A new report is “conservatively” forecasting that European finance organisations are about to shell out €4.7 billion in first three years after the GDPR (General Data Protection Regulations) comes into power thanks to data breaches which they don’t currently have to declare.
Consult Hyperion, which commissioned AllClear ID to carry out the research said in a press release, “this forecast is conservative and excludes compensation claims, costs associated with lost customers, damaged reputations and senior executive resignations.” A spokesperson for the firm said the stats were, “gathered from historical data breach figures, adjusted for the size of the organisations and then the GDPR sanctions were added on top.”
To explain how the number was reached, the report says that, “based on the available data globally there were on average 514 verified breaches per year in the financial sector between 2013 and 2016. With a quarter of the world’s banks in the European Union and no discernible difference in the regional pattern of reported breaches this implies there are around 128 breaches in the financial services industry each year in the EU. This is a highly conservative estimate.”
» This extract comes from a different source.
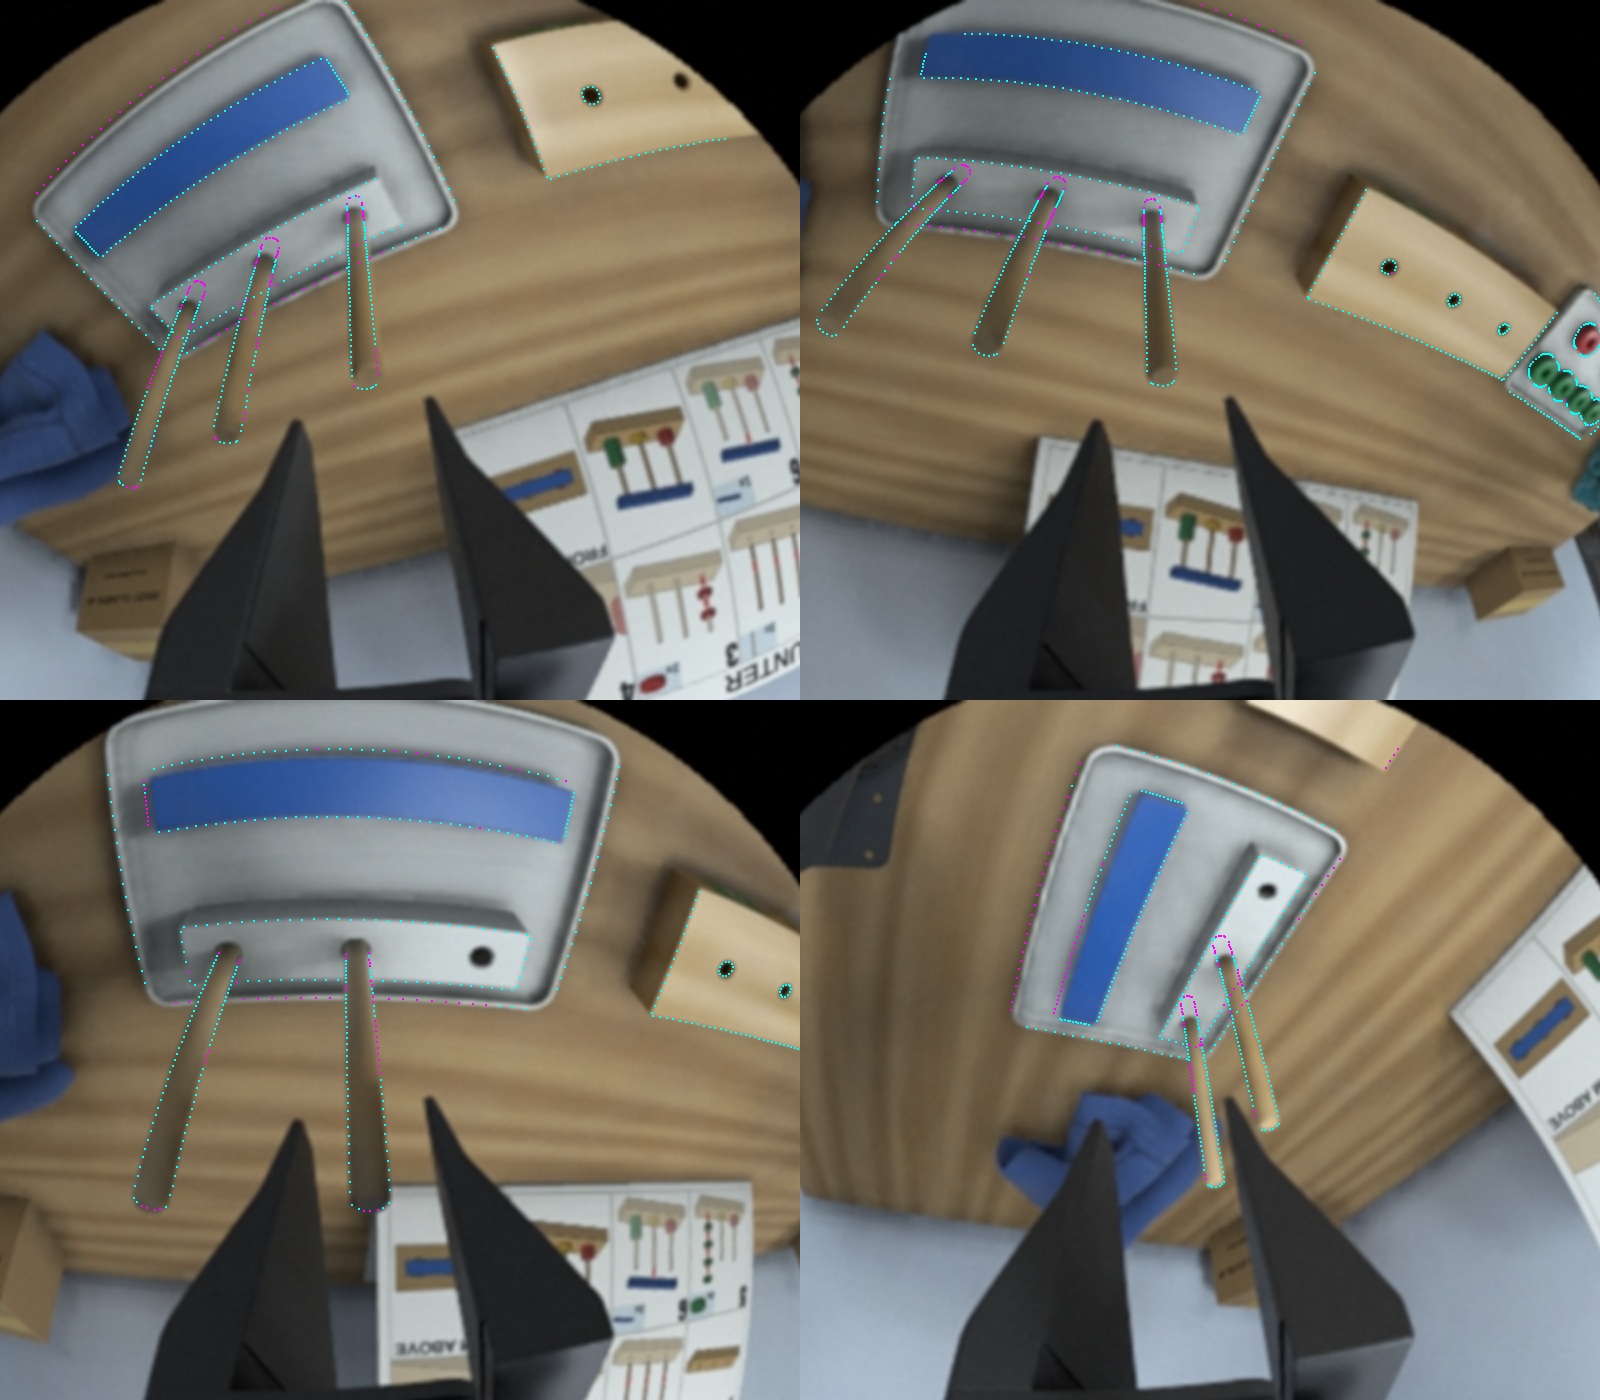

A press release from the company says, “It was assumed that breaches were at the lower end of the GDPR fine scale, which is €10 million or two percent of global annual turnover.”
When asked its opion on the number the UK Information Commissioner’s (UK ICO) office a spokesperson for the governing body opined that the numbers are very much “speculative” as there is no way to predict how many breaches there will be from May 2018 and beyond.
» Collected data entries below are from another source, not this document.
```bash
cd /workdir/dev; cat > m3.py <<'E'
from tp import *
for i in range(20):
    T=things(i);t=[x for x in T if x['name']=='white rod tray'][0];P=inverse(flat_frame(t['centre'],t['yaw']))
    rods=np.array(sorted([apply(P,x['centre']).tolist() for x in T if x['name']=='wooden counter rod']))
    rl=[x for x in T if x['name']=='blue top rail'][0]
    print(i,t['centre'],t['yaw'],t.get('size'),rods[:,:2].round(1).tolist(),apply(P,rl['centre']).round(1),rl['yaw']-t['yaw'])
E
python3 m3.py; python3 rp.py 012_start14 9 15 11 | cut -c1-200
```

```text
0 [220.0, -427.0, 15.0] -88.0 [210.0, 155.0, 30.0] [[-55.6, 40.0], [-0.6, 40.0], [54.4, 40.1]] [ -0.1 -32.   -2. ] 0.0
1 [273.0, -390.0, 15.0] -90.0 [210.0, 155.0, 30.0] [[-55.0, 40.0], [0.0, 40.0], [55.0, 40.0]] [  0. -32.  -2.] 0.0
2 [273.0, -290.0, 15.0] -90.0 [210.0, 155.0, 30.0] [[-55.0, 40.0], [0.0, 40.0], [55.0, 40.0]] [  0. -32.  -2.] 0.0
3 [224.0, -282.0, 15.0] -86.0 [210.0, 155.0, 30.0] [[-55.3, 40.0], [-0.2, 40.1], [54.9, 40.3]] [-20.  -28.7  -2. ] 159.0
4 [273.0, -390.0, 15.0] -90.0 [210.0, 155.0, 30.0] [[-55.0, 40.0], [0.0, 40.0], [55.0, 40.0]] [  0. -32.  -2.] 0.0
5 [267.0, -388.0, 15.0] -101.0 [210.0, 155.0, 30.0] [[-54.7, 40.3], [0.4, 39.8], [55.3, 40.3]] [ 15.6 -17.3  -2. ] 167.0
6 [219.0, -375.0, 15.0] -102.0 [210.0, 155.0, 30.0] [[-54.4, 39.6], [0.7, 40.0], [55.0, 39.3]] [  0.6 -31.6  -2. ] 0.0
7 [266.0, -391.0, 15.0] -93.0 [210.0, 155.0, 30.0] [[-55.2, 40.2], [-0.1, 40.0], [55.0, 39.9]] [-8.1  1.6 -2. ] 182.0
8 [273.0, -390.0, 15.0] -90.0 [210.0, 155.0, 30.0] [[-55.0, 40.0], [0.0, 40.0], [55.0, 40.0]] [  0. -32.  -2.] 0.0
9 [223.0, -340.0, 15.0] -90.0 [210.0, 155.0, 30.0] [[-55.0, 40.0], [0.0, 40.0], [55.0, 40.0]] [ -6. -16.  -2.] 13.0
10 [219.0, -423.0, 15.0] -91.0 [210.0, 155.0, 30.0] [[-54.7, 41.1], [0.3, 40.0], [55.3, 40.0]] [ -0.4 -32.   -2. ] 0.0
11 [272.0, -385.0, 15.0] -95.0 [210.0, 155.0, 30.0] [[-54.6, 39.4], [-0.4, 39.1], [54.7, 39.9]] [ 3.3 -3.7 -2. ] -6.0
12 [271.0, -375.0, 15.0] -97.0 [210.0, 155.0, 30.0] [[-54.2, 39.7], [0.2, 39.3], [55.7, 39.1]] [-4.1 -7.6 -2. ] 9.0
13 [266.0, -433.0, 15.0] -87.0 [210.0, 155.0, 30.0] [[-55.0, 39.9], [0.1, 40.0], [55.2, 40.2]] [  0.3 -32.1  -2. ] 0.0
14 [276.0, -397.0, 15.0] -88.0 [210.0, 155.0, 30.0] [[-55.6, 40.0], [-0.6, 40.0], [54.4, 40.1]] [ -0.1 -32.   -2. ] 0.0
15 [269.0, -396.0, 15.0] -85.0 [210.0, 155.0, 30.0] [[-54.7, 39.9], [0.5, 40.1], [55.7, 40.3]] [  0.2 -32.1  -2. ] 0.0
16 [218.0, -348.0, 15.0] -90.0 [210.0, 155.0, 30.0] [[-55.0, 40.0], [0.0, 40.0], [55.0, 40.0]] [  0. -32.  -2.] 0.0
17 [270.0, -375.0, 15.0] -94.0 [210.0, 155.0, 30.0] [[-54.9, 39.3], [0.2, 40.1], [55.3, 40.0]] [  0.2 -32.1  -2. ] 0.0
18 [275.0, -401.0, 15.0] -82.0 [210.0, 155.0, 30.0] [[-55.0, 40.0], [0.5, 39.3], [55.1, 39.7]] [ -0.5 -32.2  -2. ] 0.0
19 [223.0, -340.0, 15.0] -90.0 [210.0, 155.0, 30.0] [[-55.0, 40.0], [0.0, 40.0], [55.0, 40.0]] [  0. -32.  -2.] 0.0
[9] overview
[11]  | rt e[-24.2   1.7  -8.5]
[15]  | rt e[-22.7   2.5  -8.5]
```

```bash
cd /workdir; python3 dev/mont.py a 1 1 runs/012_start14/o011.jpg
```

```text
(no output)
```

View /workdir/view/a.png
It’s important to note that the UK ICO only governs data in the UK and has no jurisdiction in other European countries. In the year 2016/17 the ICO only issued one data protection fine to a finance firm and that was £150,000 to Royal and Sun Alliance for losing the personal information of 60,000 customers.
Finance companies can also fined for either nuisance calls and texts which comes under different legislation or for failing to notify the ICO.
Further analysis from Consult Hyperion suggests that, “there have been no fewer than 27 data breach incidents among Tier 1 banks in the last decade, with some banks as multiple offenders, potentially liable for fines at the four percent of turnover level. This indicates an eight percent chance that any Tier 1 bank will suffer a data breach in any given year.”
Consult Hyperion says it expects to see two/three breaches of tier one banks, six breaches of tier two banks and a “long tail of breaches in Tier 3 financial institutions” over the next three years.
The firm concluded: “We estimate the average Tier 1 bank fine will be €260 million and the average Tier 2 bank fine at €48 million. The analysis forecasts that European banks can expect fines in the region of €4,662 million in the first three years after the introduction of GDPR.”